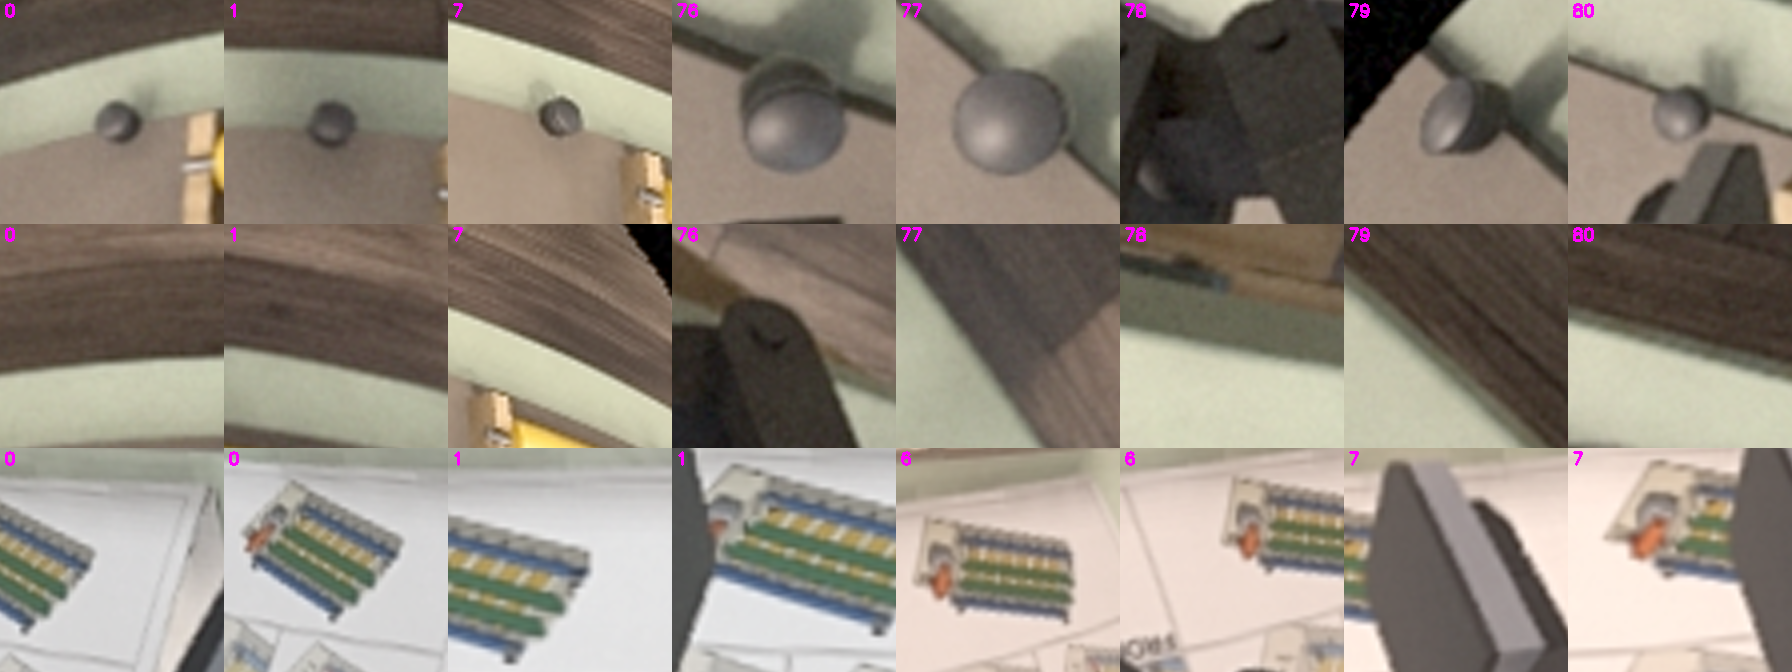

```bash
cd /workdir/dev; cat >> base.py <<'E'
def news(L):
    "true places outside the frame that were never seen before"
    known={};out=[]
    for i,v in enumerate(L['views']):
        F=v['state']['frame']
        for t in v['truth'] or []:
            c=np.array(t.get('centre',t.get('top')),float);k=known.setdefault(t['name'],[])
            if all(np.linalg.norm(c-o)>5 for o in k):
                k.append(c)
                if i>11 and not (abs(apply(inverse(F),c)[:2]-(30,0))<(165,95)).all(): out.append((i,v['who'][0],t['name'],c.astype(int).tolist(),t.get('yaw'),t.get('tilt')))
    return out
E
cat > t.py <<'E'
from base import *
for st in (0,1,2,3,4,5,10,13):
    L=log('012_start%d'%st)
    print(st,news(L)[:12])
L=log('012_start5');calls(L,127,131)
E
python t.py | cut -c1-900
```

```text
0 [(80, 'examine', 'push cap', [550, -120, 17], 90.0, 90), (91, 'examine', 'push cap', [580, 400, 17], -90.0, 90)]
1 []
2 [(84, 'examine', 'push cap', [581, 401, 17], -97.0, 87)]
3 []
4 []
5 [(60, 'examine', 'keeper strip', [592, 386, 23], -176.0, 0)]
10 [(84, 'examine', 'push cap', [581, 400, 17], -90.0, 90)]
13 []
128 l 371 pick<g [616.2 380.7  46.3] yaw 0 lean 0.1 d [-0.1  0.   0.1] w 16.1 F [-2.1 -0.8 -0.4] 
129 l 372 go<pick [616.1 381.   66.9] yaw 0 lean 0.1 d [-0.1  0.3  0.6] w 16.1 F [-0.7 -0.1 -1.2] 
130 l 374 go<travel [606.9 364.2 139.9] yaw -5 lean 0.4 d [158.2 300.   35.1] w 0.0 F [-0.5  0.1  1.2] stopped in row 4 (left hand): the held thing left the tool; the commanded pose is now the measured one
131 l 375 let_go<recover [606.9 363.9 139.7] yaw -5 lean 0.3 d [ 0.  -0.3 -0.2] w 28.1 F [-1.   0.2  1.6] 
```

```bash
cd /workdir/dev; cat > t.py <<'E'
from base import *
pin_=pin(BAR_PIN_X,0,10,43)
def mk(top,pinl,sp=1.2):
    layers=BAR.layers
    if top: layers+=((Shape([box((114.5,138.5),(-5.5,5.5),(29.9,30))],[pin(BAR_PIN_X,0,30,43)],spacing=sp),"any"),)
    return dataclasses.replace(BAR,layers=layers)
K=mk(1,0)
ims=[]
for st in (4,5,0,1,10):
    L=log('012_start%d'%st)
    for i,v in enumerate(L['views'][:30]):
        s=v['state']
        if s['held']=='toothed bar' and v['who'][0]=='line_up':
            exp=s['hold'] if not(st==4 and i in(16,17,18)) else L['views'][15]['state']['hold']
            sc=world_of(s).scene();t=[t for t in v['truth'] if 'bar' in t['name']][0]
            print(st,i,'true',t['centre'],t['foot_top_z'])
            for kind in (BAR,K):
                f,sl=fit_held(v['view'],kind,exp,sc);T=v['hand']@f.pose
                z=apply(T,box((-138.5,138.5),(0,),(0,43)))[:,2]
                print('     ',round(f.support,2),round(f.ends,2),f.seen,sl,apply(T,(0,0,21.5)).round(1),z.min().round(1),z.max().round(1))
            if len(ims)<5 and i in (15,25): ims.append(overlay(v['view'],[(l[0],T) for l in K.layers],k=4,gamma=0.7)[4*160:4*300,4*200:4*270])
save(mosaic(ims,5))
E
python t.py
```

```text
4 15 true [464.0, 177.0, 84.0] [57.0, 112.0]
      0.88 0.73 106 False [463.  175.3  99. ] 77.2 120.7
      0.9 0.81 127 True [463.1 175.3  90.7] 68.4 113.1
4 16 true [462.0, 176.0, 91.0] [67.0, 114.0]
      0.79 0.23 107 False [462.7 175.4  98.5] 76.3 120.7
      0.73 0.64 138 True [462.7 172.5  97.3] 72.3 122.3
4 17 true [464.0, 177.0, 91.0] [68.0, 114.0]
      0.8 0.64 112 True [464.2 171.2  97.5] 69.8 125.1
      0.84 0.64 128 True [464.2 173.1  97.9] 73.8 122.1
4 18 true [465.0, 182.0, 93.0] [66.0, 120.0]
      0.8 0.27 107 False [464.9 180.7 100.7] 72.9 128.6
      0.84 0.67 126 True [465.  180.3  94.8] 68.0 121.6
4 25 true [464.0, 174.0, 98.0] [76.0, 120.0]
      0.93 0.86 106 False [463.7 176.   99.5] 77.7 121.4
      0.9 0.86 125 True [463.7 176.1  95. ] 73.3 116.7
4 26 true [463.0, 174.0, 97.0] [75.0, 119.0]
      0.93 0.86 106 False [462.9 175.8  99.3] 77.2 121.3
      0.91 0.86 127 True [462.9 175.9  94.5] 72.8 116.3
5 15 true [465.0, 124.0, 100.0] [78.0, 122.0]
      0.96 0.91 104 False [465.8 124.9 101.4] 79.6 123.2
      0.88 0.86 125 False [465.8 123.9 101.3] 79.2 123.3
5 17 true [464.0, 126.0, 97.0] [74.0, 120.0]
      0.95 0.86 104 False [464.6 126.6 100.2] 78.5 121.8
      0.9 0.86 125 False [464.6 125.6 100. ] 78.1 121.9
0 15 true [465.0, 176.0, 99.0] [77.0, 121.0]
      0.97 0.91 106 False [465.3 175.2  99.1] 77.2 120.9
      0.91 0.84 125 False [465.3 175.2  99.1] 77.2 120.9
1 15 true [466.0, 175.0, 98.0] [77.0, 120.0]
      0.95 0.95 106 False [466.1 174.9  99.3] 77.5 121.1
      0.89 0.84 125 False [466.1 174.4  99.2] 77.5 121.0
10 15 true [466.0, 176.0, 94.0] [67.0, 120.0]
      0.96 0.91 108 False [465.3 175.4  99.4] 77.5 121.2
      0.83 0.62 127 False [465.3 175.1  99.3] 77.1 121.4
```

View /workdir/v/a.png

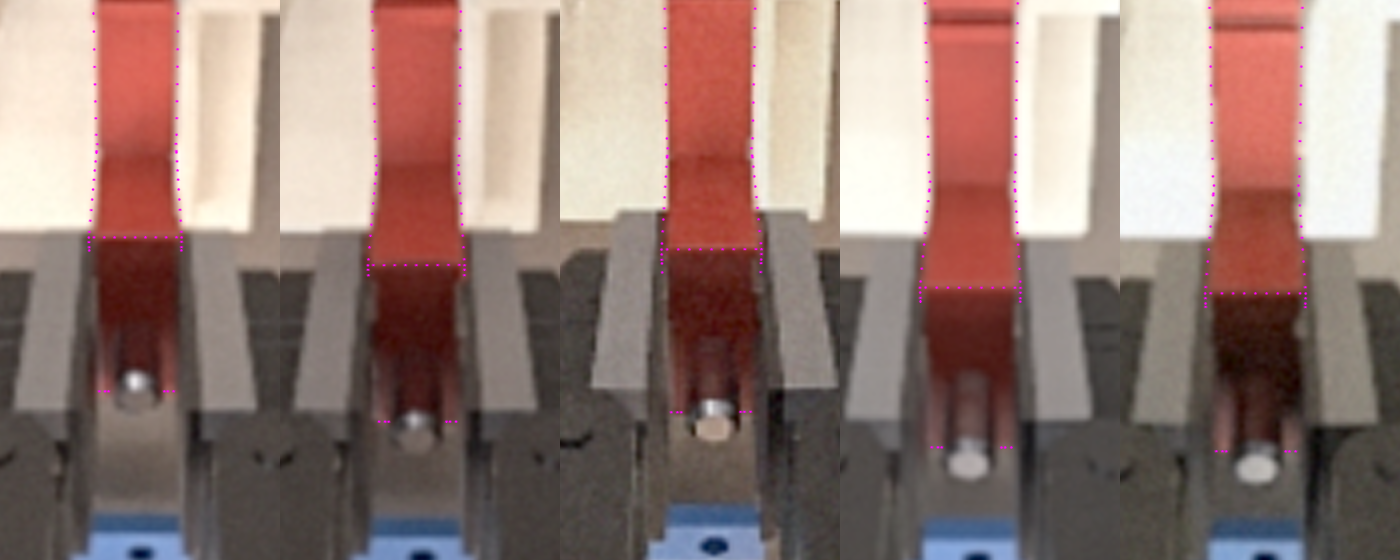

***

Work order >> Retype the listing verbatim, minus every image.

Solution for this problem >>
```bash
cd /workdir/dev; cat >> base.py <<'E'
def news(L):
    "true places outside the frame that were never seen before"
    known={};out=[]
    for i,v in enumerate(L['views']):
        F=v['state']['frame']
        for t in v['truth'] or []:
            c=np.array(t.get('centre',t.get('top')),float);k=known.setdefault(t['name'],[])
            if all(np.linalg.norm(c-o)>5 for o in k):
                k.append(c)
                if i>11 and not (abs(apply(inverse(F),c)[:2]-(30,0))<(165,95)).all(): out.append((i,v['who'][0],t['name'],c.astype(int).tolist(),t.get('yaw'),t.get('tilt')))
    return out
E
cat > t.py <<'E'
from base import *
for st in (0,1,2,3,4,5,10,13):
    L=log('012_start%d'%st)
    print(st,news(L)[:12])
L=log('012_start5');calls(L,127,131)
E
python t.py | cut -c1-900
```

```text
0 [(80, 'examine', 'push cap', [550, -120, 17], 90.0, 90), (91, 'examine', 'push cap', [580, 400, 17], -90.0, 90)]
1 []
2 [(84, 'examine', 'push cap', [581, 401, 17], -97.0, 87)]
3 []
4 []
5 [(60, 'examine', 'keeper strip', [592, 386, 23], -176.0, 0)]
10 [(84, 'examine', 'push cap', [581, 400, 17], -90.0, 90)]
13 []
128 l 371 pick<g [616.2 380.7  46.3] yaw 0 lean 0.1 d [-0.1  0.   0.1] w 16.1 F [-2.1 -0.8 -0.4] 
129 l 372 go<pick [616.1 381.   66.9] yaw 0 lean 0.1 d [-0.1  0.3  0.6] w 16.1 F [-0.7 -0.1 -1.2] 
130 l 374 go<travel [606.9 364.2 139.9] yaw -5 lean 0.4 d [158.2 300.   35.1] w 0.0 F [-0.5  0.1  1.2] stopped in row 4 (left hand): the held thing left the tool; the commanded pose is now the measured one
131 l 375 let_go<recover [606.9 363.9 139.7] yaw -5 lean 0.3 d [ 0.  -0.3 -0.2] w 28.1 F [-1.   0.2  1.6] 
```

```bash
cd /workdir/dev; cat > t.py <<'E'
from base import *
pin_=pin(BAR_PIN_X,0,10,43)
def mk(top,pinl,sp=1.2):
    layers=BAR.layers
    if top: layers+=((Shape([box((114.5,138.5),(-5.5,5.5),(29.9,30))],[pin(BAR_PIN_X,0,30,43)],spacing=sp),"any"),)
    return dataclasses.replace(BAR,layers=layers)
K=mk(1,0)
ims=[]
for st in (4,5,0,1,10):
    L=log('012_start%d'%st)
    for i,v in enumerate(L['views'][:30]):
        s=v['state']
        if s['held']=='toothed bar' and v['who'][0]=='line_up':
            exp=s['hold'] if not(st==4 and i in(16,17,18)) else L['views'][15]['state']['hold']
            sc=world_of(s).scene();t=[t for t in v['truth'] if 'bar' in t['name']][0]
            print(st,i,'true',t['centre'],t['foot_top_z'])
            for kind in (BAR,K):
                f,sl=fit_held(v['view'],kind,exp,sc);T=v['hand']@f.pose
                z=apply(T,box((-138.5,138.5),(0,),(0,43)))[:,2]
                print('     ',round(f.support,2),round(f.ends,2),f.seen,sl,apply(T,(0,0,21.5)).round(1),z.min().round(1),z.max().round(1))
            if len(ims)<5 and i in (15,25): ims.append(overlay(v['view'],[(l[0],T) for l in K.layers],k=4,gamma=0.7)[4*160:4*300,4*200:4*270])
save(mosaic(ims,5))
E
python t.py
```

```text
4 15 true [464.0, 177.0, 84.0] [57.0, 112.0]
      0.88 0.73 106 False [463.  175.3  99. ] 77.2 120.7
      0.9 0.81 127 True [463.1 175.3  90.7] 68.4 113.1
4 16 true [462.0, 176.0, 91.0] [67.0, 114.0]
      0.79 0.23 107 False [462.7 175.4  98.5] 76.3 120.7
      0.73 0.64 138 True [462.7 172.5  97.3] 72.3 122.3
4 17 true [464.0, 177.0, 91.0] [68.0, 114.0]
      0.8 0.64 112 True [464.2 171.2  97.5] 69.8 125.1
      0.84 0.64 128 True [464.2 173.1  97.9] 73.8 122.1
4 18 true [465.0, 182.0, 93.0] [66.0, 120.0]
      0.8 0.27 107 False [464.9 180.7 100.7] 72.9 128.6
      0.84 0.67 126 True [465.  180.3  94.8] 68.0 121.6
4 25 true [464.0, 174.0, 98.0] [76.0, 120.0]
      0.93 0.86 106 False [463.7 176.   99.5] 77.7 121.4
      0.9 0.86 125 True [463.7 176.1  95. ] 73.3 116.7
4 26 true [463.0, 174.0, 97.0] [75.0, 119.0]
      0.93 0.86 106 False [462.9 175.8  99.3] 77.2 121.3
      0.91 0.86 127 True [462.9 175.9  94.5] 72.8 116.3
5 15 true [465.0, 124.0, 100.0] [78.0, 122.0]
      0.96 0.91 104 False [465.8 124.9 101.4] 79.6 123.2
      0.88 0.86 125 False [465.8 123.9 101.3] 79.2 123.3
5 17 true [464.0, 126.0, 97.0] [74.0, 120.0]
      0.95 0.86 104 False [464.6 126.6 100.2] 78.5 121.8
      0.9 0.86 125 False [464.6 125.6 100. ] 78.1 121.9
0 15 true [465.0, 176.0, 99.0] [77.0, 121.0]
      0.97 0.91 106 False [465.3 175.2  99.1] 77.2 120.9
      0.91 0.84 125 False [465.3 175.2  99.1] 77.2 120.9
1 15 true [466.0, 175.0, 98.0] [77.0, 120.0]
      0.95 0.95 106 False [466.1 174.9  99.3] 77.5 121.1
      0.89 0.84 125 False [466.1 174.4  99.2] 77.5 121.0
10 15 true [466.0, 176.0, 94.0] [67.0, 120.0]
      0.96 0.91 108 False [465.3 175.4  99.4] 77.5 121.2
      0.83 0.62 127 False [465.3 175.1  99.3] 77.1 121.4
```

View /workdir/v/a.png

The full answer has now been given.